I. To plot the bounds of Dublin’s Temple Bar neighborhood, start with its physical centerpoint, which is not a bar but rather a movie theater and film institute that serves alcohol, yes, but also pastries and Criterion Collection DVDs and a Japanese-language movie poster from the French film Amélie. For about €16 on a warm Friday evening in June 2014, you could buy a tea and a rhubarb tart and a ticket to an Irish film: the British-directed, Irish-centered Jimmy’s Hall, a romantic biopic that tells of James Gralton’s efforts to establish a community dance hall and arts center in County Leitrim in the 1930s, before his state-imposed exile from the country.
The half-full theater and lilted whispers create a warm buffer: between visitor and native, and, on a civic level, between government-funded arts center and pub after pub after pub, which radiate outward from the Irish Film Institute over cobblestone streets. The map this compass produces is one that is bumpy and uncanny: art galleries abut multi-story dance clubs; late-night tourist bacchanal bubbles over and obscures floor-to-ceiling windows and the artwork housed inside. They seem uneasy neighbors with different sleeping hours. Their existence is cultural diplomacy writ-large, the result of a circular handshake by the organizations, governmental and non-, that schemed the new city. The area’s streets, however, echo the layout of old-city Dublin (Dubh Linn; “black pool”): the Dublin City Council (DCC), which marks the farthest-most point of the neighborhood, stands cement-strong atop a Viking settlement.
To plot the bounds of Dublin’s Temple Bar, go on foot, down Essex St., which cuts East-West through the neighborhood. Notice the store signs, notice the pub signs, notice the lettering of arts venues: notice how their sans-serif fonts differ from the Gaelic script promising Guinness within.
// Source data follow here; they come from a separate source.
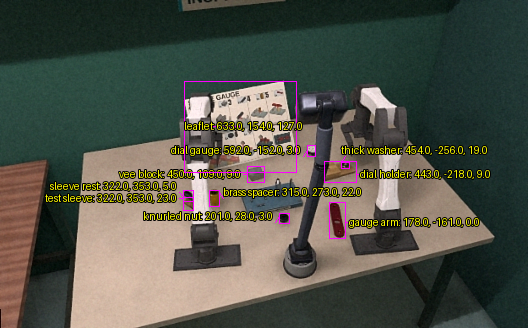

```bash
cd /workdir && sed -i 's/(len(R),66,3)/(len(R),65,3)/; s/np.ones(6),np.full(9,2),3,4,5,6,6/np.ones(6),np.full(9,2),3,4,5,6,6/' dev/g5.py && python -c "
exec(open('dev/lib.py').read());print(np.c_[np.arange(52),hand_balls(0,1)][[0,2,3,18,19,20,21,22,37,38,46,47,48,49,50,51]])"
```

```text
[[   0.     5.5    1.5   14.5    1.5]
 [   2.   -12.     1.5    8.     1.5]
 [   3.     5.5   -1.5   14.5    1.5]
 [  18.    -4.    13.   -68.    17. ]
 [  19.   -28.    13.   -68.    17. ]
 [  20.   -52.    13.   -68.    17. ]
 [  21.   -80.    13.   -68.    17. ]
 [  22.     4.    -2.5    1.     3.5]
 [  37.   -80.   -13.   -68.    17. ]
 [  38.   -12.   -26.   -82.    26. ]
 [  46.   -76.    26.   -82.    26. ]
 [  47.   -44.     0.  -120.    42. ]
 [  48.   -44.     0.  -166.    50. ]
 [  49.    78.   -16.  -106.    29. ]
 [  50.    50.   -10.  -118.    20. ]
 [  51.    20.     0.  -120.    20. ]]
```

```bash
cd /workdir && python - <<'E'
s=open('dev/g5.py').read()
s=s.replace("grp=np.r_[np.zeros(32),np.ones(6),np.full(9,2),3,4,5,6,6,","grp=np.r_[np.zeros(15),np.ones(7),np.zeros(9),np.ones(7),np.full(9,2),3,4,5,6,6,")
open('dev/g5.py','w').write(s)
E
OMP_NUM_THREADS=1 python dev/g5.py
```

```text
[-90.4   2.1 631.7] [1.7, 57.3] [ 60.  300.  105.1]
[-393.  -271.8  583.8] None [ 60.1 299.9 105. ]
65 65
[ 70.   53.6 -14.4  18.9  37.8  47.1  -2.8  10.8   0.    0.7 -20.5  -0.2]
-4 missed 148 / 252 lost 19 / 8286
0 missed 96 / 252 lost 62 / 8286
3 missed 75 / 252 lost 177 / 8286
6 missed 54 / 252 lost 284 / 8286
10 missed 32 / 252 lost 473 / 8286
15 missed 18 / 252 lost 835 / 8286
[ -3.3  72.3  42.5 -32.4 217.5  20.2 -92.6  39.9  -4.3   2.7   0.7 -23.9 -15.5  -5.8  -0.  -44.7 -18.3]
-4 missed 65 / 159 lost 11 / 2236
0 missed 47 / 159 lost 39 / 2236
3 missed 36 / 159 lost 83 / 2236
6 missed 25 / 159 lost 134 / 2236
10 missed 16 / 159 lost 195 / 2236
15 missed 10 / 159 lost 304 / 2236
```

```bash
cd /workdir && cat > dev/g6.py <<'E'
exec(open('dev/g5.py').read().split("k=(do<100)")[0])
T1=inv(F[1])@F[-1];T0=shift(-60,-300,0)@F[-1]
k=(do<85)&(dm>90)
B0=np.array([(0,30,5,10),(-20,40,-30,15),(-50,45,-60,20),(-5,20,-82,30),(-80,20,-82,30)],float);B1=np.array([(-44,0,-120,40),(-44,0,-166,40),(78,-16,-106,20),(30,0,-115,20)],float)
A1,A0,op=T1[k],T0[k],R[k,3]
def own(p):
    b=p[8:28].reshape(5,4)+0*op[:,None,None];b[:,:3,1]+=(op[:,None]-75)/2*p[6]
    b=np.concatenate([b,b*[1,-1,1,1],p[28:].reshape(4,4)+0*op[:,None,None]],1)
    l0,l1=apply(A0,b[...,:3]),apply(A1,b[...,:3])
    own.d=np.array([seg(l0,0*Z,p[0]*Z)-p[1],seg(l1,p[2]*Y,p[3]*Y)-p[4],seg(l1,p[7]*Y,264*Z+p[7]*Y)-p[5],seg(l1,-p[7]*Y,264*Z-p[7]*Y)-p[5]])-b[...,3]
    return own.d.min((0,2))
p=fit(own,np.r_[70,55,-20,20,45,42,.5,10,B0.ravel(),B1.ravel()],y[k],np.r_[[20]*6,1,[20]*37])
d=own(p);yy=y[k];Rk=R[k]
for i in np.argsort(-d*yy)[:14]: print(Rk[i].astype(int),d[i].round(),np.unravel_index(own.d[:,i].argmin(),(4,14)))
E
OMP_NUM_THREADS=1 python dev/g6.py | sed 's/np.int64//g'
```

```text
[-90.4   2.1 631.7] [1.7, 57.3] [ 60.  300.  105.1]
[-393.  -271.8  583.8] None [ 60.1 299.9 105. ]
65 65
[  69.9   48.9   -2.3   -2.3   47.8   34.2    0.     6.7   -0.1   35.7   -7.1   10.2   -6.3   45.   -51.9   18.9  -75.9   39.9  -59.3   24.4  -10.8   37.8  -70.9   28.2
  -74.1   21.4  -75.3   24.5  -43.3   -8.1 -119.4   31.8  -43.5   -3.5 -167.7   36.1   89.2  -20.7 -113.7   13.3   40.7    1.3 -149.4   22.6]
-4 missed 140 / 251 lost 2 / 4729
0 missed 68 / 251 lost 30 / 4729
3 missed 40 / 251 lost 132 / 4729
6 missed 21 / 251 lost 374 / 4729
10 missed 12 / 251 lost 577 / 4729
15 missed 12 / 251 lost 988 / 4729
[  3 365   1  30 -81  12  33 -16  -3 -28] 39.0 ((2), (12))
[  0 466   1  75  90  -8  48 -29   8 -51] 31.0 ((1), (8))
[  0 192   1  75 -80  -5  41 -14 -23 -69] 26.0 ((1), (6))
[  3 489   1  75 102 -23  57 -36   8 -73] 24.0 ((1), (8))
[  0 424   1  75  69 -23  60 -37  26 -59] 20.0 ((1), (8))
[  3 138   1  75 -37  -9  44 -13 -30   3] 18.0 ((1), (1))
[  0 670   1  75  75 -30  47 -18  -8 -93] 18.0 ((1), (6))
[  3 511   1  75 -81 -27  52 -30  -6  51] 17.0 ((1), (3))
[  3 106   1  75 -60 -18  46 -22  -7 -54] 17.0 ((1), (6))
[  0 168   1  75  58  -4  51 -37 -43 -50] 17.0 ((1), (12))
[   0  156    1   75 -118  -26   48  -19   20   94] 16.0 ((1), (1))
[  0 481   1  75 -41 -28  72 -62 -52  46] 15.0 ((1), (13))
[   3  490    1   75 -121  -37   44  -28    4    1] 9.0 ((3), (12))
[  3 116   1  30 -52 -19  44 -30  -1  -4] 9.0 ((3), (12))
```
Notice the street names as you pass them: Eustace, Sycamore, Parliament, Exchange Upper. Each point marks an intersection: between your body, the buildings, the people, the air. These four streets flow downhill through Temple Bar, toward the River Liffey.
Exchange St. Upper is cool and shady, sheltered by stone storefronts that grow upward into modern apartments. (Dublin architecture is a dance between old rock and new industrial.) Its base hits Essex West, which trundles down and around into Essex East, and at that corner, as the street turns, all is curved and open. A short, flat-roofed old key shop gives way to the sunlight—often, in Dublin, the blanched white behind rain clouds—and the light spills downward into and onto this corner. This corner is the urban equivalent of a forest clearing. It is where you would stand, I imagine, with camera in hand or on back, in order to document the intersection of these streets to ensure their proper representation on Google Maps. The cartographer’s shadow would reflect off of each building in sequence, wood and rock and glass window sharpening or reducing the outline in turn. In June 2014, rounding this corner ever so slightly onto Essex West, at the golden hour, a couple pushes a stroller past, speaking quiet German. The shadow would find itself reflected back in perfect form. Straight ahead, floor-to-ceiling windows convey an empty expanse of wood floors and white walls. The image produced is one of said body: legs, and torso, but, with a Beckettian jolt, the head is disembodied and in its place is a yellow flyer taped to the window that reads, demands, Tell us YOUR vision for Temple Bar.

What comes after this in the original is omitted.